Wall Street execs make nice with Congress, but are they really sorry?
It was supposed to be a grilling, a chance for lawmakers to vent on behalf of Americans furious at Wall Street bankers for accepting $176 billion in government money to unfreeze credit and then spending it on bonuses, company retreats and office decor.
And there was some of that. As South Carolina's Republican Rep. J. Gresham Barrett put it:
Gentlemen, normally, I would strongly oppose the very nature of this hearing. There are few things more dangerous to me than letting the government run our banks or having a bunch of politicians dictate your business decisions. But now that you’ve received hard-earned taxpayer money, you owe my constituents some explanations about how you’ve gotten yourselves in this position and how you've spent their money.
Like other states, South Carolina is struggling, and too many people are losing their jobs due to your decisions, which have driven our economy into the ground. Small businesses back home, people I know, friends I go to church with are closing their doors, losing their jobs, and they’re not getting bailed out. And my constituents simply haven’t seen the evidence that the money that we have given you is working and making things better.

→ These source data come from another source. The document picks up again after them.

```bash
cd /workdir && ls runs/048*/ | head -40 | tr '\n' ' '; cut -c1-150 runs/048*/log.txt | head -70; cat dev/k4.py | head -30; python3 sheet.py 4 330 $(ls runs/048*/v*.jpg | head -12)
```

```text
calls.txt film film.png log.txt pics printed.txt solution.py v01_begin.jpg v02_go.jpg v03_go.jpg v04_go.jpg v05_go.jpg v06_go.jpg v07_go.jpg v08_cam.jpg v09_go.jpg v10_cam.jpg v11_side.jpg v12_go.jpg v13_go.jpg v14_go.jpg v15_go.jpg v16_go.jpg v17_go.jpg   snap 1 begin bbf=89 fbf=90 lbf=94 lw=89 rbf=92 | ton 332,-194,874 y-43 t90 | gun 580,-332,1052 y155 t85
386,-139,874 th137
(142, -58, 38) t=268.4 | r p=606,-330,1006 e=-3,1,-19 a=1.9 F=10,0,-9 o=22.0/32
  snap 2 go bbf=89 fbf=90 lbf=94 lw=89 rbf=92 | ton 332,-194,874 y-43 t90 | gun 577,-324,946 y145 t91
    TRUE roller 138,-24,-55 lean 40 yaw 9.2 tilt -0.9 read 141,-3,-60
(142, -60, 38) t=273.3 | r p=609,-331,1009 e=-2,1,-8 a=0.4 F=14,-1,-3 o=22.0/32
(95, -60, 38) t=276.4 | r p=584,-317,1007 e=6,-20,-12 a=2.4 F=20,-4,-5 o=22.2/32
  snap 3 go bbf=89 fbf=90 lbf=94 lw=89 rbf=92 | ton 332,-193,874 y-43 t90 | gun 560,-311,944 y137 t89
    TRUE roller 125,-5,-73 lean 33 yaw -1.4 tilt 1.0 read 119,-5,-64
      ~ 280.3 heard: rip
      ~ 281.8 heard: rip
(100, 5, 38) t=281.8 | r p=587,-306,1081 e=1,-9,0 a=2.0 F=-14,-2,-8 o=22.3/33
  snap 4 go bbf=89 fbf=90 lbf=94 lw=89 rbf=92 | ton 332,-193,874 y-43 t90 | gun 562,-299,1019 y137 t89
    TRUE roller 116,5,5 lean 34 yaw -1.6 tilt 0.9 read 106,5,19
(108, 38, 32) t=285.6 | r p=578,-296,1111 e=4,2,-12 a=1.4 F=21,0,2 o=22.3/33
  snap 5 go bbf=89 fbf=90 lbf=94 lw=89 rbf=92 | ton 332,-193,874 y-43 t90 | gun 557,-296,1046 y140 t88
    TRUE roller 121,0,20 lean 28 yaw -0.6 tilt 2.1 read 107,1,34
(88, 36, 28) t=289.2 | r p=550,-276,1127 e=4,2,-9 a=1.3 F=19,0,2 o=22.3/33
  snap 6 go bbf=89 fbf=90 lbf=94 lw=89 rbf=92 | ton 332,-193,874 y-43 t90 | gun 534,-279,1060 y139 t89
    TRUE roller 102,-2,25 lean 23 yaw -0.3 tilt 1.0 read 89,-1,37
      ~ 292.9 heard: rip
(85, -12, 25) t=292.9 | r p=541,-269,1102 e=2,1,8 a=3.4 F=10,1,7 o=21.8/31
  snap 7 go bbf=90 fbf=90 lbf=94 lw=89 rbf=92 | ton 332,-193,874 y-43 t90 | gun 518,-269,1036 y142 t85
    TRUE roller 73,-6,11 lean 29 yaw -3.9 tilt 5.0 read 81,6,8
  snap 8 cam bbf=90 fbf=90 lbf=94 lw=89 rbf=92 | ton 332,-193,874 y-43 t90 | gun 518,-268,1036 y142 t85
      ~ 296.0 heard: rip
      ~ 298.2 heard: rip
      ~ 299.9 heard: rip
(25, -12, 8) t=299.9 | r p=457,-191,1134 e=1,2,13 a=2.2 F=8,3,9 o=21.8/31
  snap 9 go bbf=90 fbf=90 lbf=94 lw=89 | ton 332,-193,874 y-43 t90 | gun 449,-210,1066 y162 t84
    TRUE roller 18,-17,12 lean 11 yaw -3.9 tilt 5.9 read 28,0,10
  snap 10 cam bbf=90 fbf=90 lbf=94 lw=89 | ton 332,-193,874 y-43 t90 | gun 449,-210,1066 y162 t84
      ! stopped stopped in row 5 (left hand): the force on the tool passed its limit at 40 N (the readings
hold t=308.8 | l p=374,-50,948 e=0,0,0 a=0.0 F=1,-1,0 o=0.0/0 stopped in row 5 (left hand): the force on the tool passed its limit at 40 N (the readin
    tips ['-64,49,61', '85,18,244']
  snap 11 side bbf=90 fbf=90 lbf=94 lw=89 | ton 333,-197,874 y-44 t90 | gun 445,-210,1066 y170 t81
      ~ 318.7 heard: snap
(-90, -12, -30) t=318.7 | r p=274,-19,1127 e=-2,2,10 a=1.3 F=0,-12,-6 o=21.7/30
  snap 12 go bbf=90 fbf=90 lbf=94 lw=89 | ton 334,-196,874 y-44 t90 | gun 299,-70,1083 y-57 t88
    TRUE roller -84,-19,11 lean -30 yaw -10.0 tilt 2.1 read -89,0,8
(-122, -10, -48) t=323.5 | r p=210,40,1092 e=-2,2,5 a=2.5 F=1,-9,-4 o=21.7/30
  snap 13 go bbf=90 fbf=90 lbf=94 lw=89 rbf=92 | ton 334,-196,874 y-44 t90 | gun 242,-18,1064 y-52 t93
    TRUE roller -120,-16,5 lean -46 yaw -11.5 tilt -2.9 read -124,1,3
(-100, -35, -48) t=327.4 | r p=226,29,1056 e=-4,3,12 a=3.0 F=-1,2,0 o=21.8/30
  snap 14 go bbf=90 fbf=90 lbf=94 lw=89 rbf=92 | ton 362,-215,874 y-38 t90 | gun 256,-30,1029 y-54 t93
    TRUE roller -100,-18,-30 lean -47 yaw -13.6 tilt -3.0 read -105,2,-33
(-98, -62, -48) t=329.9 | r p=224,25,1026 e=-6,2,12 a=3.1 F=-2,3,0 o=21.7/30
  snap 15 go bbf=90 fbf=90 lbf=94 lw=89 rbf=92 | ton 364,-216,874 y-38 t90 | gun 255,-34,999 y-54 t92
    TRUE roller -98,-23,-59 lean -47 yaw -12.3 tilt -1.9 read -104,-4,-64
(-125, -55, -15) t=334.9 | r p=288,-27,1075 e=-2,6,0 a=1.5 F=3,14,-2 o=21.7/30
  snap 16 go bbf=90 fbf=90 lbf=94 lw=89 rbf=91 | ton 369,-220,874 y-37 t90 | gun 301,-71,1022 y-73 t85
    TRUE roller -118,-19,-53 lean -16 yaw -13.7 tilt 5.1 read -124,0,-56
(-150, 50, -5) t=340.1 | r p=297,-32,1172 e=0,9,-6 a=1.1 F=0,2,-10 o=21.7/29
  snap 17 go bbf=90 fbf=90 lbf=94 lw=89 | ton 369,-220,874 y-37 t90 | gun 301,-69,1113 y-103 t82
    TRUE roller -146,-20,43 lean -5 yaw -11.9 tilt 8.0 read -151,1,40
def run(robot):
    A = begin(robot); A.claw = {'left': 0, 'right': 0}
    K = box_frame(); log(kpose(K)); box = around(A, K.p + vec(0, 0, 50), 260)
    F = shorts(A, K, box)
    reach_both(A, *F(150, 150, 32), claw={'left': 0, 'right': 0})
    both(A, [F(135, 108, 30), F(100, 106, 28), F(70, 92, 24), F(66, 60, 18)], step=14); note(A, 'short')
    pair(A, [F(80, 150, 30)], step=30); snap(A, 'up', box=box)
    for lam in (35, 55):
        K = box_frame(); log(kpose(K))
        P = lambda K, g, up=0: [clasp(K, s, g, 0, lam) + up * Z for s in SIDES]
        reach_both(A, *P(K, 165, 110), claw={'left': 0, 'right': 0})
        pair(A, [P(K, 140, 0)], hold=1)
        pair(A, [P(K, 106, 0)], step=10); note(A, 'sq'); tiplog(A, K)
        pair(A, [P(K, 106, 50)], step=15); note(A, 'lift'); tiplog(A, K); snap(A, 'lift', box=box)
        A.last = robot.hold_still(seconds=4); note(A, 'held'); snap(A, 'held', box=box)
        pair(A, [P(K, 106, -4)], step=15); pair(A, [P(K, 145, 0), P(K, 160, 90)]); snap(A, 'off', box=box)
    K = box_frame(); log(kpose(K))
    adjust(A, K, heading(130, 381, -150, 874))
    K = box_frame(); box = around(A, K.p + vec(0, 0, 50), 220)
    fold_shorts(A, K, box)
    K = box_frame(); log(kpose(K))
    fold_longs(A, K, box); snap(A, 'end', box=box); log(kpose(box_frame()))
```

But the hearing, called by Rep. Barney Frank, the Massachusetts Democrat who chairs the House Financial Services Committee, was remarkably civil.
The eight bank executives, mindful of the bad impression that automobile executives left on Capitol Hill last year when they flew into Washington on corporate jets, took pains not to offend sensibilities at today's hearing. Bank of America CEO Kenneth Lewis even went so far as to take an eight-hour train ride from his bank’s headquarters in Charlotte, N.C.
And, as if coached by top public relations pros, they all sounded a note of contrition, the I-accept-full-responsibility thing.
"It is abundantly clear that we are here amidst broad public anger at our industry," said Goldman Sachs boss Lloyd Blankfein. "In my 26 years at Goldman Sachs, I have never seen a wider gulf between the financial services industry and the public. Many people believe -- and, in many cases, justifiably so -- that Wall Street lost sight of its larger public obligations and allowed certain trends and practices to undermine the financial system's stability."
Morgan Stanley's CEO, John Mack, echoed the thought, arguing that his firm had posted positive results in 2008 despite the economic meltdown. "But we didn't do everything right. Far from it. And make no mistake: As the head of this firm, I take responsibility for our performance. I believe that both our firm and our industry have far to go to regain the trust of taxpayers, investors and public officials."
But behind the attempt to defuse public anger, the executives more or less said that they'd done nothing wrong. They were in fact lending money. They were working to pay taxpayers back as quickly as possible. They had cut back on bonuses. And besides, the government more or less forced them to accept the funds.
"We lent more even as customers cut back on their spending," said J.P. Morgan Chase & Co.'s Jamie Dimon, who argued that more government regulation is not the answer. Still, he added, "we stand ready to do our part going forward."